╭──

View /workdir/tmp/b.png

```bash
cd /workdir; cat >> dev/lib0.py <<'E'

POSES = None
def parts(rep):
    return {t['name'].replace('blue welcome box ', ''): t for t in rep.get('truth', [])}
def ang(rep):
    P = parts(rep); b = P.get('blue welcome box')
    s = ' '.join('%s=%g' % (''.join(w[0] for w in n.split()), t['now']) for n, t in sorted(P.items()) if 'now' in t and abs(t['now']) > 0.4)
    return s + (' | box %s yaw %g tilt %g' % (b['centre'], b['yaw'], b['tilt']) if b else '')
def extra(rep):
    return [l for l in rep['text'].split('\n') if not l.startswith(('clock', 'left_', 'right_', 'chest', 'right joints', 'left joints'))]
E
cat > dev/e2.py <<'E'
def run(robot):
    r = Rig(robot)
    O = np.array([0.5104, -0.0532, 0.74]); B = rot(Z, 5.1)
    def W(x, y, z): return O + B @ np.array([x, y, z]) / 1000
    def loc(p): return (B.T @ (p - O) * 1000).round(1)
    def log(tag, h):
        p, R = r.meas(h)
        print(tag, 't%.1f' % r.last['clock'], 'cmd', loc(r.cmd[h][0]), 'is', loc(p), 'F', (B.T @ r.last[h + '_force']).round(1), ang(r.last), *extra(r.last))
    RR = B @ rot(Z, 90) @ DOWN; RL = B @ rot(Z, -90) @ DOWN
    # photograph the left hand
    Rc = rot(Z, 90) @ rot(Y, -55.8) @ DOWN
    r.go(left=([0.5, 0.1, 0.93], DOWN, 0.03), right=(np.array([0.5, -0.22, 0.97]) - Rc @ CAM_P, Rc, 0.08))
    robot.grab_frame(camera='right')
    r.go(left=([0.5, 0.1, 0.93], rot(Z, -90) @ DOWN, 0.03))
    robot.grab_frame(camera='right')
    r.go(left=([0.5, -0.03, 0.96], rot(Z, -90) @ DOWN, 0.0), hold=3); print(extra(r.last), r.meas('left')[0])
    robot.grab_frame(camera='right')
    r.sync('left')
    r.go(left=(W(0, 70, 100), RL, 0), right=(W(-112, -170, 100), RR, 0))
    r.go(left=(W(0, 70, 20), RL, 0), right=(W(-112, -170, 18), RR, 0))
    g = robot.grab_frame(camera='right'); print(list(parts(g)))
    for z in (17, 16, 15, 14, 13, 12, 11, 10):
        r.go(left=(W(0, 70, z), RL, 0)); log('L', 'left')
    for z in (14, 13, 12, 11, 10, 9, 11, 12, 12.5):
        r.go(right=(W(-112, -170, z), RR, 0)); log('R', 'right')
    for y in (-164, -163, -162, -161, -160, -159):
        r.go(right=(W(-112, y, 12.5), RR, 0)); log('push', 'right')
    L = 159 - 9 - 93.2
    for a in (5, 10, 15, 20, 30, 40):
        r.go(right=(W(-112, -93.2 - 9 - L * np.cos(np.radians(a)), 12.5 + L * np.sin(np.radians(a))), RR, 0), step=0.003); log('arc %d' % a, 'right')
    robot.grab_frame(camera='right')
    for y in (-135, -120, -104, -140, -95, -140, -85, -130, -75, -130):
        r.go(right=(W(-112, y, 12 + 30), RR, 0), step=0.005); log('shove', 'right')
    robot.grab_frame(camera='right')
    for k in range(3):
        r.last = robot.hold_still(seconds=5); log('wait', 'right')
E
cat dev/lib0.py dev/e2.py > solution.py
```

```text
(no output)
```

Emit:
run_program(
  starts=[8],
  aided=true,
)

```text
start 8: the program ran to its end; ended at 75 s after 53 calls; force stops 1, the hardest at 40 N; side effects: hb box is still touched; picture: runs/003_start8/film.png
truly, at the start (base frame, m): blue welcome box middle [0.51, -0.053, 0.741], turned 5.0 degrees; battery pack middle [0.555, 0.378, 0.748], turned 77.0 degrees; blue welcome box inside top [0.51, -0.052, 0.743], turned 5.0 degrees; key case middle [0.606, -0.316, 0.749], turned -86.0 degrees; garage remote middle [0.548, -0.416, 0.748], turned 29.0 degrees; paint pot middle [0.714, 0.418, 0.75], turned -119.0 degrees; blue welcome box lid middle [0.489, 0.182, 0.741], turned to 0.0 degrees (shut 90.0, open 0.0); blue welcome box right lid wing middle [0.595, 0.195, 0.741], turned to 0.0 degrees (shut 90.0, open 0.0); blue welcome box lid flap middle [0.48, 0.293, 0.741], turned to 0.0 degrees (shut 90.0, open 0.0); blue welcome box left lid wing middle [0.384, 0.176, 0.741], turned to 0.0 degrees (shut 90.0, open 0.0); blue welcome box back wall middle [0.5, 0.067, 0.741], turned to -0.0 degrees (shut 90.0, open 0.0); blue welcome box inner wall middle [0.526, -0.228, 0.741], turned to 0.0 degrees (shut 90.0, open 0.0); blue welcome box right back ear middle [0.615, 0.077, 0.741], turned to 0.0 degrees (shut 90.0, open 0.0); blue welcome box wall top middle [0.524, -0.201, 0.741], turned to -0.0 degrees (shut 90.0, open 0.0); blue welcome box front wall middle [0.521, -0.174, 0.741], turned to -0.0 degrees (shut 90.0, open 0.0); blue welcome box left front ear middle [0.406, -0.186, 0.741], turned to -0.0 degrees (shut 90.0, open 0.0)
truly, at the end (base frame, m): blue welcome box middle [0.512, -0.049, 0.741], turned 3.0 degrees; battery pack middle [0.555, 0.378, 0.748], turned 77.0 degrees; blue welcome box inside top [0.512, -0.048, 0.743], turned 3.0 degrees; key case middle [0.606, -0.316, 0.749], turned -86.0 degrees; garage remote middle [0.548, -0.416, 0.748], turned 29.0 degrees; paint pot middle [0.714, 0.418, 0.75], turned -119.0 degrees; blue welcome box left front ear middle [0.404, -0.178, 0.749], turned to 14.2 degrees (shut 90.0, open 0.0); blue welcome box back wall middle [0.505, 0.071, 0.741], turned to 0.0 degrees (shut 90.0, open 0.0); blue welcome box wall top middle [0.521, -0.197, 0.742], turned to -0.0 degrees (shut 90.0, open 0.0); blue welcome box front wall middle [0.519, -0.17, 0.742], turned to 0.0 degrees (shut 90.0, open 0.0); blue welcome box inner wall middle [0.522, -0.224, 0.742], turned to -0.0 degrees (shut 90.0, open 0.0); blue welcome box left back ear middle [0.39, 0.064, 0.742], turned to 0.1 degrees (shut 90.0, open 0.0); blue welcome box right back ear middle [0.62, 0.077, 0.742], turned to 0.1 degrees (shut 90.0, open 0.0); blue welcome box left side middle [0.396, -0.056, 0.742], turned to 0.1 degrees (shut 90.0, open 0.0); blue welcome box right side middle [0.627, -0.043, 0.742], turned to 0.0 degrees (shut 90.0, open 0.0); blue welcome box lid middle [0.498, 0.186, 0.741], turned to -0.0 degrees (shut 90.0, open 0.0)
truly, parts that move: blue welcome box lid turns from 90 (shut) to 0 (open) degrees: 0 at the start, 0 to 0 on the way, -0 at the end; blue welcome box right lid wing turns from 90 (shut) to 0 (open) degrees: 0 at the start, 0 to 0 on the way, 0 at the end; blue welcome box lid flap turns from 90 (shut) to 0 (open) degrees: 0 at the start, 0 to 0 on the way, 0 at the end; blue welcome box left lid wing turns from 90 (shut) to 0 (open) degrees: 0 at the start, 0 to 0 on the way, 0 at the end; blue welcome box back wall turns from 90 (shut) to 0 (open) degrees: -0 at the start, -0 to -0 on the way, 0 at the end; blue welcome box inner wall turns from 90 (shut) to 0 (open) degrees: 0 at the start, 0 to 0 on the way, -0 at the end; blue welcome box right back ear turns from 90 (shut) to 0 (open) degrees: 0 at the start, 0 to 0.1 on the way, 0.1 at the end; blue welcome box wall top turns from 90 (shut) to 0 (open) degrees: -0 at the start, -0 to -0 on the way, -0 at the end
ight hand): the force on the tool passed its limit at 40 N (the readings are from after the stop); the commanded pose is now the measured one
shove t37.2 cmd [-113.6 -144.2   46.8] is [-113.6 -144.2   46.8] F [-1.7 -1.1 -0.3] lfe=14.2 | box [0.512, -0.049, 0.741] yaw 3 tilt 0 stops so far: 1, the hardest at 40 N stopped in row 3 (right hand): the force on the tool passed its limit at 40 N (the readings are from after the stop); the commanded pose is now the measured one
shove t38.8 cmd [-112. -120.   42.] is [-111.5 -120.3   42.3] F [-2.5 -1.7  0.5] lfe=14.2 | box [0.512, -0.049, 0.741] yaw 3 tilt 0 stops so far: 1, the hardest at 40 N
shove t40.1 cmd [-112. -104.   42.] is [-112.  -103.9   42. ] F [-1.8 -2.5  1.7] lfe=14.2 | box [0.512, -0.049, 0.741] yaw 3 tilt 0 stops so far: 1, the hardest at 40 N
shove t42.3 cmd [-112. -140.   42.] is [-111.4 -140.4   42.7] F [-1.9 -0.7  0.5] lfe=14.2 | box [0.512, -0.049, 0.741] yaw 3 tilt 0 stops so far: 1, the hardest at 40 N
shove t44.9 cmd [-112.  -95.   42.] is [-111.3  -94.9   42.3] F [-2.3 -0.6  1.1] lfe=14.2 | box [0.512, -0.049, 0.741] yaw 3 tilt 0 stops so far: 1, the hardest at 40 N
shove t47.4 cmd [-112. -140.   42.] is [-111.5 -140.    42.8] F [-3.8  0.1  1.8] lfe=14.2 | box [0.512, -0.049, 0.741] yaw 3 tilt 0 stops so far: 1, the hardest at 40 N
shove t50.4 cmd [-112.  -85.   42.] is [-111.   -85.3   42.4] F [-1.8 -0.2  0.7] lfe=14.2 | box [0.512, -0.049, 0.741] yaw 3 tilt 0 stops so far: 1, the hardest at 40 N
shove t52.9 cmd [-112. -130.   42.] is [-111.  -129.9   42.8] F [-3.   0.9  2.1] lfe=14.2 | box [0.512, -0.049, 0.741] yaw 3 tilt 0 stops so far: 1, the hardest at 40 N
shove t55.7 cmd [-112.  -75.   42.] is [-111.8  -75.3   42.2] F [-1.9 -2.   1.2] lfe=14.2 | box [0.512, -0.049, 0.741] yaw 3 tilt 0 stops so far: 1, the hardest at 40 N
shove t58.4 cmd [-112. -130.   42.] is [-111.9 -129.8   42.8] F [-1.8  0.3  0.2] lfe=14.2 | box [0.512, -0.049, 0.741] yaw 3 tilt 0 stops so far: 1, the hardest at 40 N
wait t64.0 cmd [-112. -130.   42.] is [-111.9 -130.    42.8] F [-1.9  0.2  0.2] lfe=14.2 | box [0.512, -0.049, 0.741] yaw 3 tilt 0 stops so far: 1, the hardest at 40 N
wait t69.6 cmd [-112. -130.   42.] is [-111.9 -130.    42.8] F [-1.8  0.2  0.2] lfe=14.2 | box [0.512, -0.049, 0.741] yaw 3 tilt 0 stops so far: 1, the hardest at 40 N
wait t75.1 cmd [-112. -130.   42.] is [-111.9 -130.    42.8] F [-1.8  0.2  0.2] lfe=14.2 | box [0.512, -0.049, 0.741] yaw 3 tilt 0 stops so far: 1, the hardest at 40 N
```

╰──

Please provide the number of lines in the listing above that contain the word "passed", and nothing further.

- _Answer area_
2